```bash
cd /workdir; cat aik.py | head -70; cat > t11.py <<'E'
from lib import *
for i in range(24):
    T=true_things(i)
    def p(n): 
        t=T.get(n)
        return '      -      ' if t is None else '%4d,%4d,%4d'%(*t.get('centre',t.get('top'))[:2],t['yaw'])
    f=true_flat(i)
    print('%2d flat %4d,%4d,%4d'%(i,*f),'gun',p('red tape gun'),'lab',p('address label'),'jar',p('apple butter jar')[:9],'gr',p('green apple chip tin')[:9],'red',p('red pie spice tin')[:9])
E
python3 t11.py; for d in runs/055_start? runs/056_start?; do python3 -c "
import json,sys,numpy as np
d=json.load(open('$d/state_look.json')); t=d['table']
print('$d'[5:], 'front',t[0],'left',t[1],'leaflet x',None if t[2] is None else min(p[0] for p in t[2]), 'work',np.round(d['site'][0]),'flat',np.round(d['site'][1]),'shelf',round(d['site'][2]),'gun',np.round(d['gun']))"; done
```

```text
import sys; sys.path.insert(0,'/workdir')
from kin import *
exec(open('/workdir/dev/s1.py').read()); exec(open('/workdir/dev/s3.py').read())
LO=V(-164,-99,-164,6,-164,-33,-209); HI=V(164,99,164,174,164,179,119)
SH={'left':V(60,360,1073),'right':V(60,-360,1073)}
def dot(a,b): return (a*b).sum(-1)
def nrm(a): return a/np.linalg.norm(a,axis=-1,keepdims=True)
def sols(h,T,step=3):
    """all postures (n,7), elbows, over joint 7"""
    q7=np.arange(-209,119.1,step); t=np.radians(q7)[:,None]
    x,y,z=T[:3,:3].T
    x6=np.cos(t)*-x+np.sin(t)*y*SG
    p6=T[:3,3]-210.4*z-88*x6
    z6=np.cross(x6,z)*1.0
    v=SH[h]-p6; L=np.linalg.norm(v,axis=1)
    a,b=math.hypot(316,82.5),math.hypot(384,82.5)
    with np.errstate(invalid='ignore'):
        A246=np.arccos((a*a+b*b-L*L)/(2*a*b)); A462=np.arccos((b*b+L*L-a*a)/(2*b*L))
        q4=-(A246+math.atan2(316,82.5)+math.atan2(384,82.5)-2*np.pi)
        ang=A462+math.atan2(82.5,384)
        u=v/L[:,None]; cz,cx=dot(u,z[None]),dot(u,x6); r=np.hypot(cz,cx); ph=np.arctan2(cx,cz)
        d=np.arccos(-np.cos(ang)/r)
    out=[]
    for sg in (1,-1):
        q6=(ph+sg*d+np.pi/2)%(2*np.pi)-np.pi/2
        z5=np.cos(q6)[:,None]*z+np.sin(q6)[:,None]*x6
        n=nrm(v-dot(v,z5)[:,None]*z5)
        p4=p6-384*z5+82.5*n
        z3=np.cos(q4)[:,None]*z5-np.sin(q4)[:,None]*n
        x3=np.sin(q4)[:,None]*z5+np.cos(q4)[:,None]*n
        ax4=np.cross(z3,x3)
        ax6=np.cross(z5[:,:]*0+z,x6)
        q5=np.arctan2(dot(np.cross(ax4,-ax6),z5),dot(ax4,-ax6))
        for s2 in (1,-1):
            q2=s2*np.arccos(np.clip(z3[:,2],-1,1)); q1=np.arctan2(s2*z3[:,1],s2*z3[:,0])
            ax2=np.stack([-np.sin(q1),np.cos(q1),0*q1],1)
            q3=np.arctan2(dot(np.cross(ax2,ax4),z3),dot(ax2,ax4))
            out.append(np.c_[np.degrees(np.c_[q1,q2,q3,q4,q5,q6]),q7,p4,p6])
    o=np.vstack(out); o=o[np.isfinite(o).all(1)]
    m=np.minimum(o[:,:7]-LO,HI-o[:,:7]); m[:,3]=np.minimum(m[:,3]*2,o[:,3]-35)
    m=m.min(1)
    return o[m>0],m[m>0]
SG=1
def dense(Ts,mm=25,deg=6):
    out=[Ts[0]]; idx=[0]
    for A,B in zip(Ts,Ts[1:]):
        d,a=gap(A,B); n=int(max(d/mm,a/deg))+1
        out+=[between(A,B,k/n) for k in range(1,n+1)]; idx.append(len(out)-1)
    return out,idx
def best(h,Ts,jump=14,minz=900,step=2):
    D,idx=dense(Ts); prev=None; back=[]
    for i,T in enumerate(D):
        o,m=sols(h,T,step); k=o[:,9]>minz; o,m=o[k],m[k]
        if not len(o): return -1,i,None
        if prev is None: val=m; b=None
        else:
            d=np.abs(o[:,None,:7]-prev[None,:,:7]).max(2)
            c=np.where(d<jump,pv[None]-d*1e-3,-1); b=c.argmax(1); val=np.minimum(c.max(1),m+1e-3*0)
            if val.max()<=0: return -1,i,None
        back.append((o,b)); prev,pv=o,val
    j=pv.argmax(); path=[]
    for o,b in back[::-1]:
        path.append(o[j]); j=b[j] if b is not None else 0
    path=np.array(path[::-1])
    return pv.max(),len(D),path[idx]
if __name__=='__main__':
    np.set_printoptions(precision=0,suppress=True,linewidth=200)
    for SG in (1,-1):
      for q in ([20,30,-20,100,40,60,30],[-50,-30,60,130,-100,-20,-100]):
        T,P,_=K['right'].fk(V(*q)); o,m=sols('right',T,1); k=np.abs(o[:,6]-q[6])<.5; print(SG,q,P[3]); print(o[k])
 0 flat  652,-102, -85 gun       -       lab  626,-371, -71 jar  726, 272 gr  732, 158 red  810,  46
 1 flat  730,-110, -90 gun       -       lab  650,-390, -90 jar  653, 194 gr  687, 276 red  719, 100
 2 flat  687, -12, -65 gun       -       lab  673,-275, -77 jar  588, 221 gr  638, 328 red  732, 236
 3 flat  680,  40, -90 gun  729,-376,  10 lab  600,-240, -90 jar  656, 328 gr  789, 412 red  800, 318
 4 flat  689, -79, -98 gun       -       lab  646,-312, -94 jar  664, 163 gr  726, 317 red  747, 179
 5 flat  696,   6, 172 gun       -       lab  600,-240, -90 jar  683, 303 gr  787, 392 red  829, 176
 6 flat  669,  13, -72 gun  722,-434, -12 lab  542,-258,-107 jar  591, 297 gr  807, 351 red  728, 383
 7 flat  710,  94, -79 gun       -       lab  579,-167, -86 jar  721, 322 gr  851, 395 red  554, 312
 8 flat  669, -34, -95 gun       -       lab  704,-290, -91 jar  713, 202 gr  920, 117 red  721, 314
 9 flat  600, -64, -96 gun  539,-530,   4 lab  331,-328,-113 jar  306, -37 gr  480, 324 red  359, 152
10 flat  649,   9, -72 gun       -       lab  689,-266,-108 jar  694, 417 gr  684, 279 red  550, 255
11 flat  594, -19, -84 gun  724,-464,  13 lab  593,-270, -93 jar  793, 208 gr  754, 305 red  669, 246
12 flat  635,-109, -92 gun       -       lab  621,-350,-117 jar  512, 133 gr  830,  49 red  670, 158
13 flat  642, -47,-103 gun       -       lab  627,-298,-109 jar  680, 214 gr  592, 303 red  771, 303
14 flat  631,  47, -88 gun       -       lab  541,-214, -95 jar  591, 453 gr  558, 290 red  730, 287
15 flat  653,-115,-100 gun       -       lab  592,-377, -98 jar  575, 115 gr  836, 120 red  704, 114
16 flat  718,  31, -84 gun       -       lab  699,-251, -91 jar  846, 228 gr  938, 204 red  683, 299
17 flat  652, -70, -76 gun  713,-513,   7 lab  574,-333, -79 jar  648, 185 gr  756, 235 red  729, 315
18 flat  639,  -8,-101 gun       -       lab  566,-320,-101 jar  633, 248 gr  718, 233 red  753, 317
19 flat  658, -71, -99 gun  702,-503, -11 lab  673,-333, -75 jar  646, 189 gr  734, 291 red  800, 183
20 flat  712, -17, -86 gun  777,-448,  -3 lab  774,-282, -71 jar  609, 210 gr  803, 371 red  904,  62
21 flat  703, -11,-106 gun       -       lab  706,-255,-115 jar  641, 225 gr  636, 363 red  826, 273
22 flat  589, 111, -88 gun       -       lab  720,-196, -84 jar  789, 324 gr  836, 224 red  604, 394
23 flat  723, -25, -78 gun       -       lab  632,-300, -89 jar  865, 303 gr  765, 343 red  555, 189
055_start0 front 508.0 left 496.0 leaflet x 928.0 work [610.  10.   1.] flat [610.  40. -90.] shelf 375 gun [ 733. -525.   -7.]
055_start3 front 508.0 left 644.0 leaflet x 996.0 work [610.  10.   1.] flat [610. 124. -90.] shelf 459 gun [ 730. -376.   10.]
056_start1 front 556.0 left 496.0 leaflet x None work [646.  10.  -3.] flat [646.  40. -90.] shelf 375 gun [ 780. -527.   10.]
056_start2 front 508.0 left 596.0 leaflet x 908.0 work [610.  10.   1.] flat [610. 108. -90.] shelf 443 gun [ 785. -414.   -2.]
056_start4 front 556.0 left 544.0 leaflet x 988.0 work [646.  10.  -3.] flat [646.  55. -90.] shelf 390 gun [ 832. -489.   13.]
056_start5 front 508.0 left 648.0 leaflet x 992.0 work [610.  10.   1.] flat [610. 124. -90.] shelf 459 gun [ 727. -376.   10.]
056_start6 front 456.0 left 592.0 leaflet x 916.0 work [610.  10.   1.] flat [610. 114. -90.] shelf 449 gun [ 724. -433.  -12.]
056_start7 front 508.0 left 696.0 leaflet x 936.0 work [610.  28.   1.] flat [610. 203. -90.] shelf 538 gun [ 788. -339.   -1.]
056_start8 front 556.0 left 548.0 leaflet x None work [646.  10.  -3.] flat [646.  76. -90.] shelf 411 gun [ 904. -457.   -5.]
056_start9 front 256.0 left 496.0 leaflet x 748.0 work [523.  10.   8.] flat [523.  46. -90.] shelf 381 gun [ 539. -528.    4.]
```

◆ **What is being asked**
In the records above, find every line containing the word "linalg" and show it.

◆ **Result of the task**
def nrm(a): return a/np.linalg.norm(a,axis=-1,keepdims=True)
    v=SH[h]-p6; L=np.linalg.norm(v,axis=1)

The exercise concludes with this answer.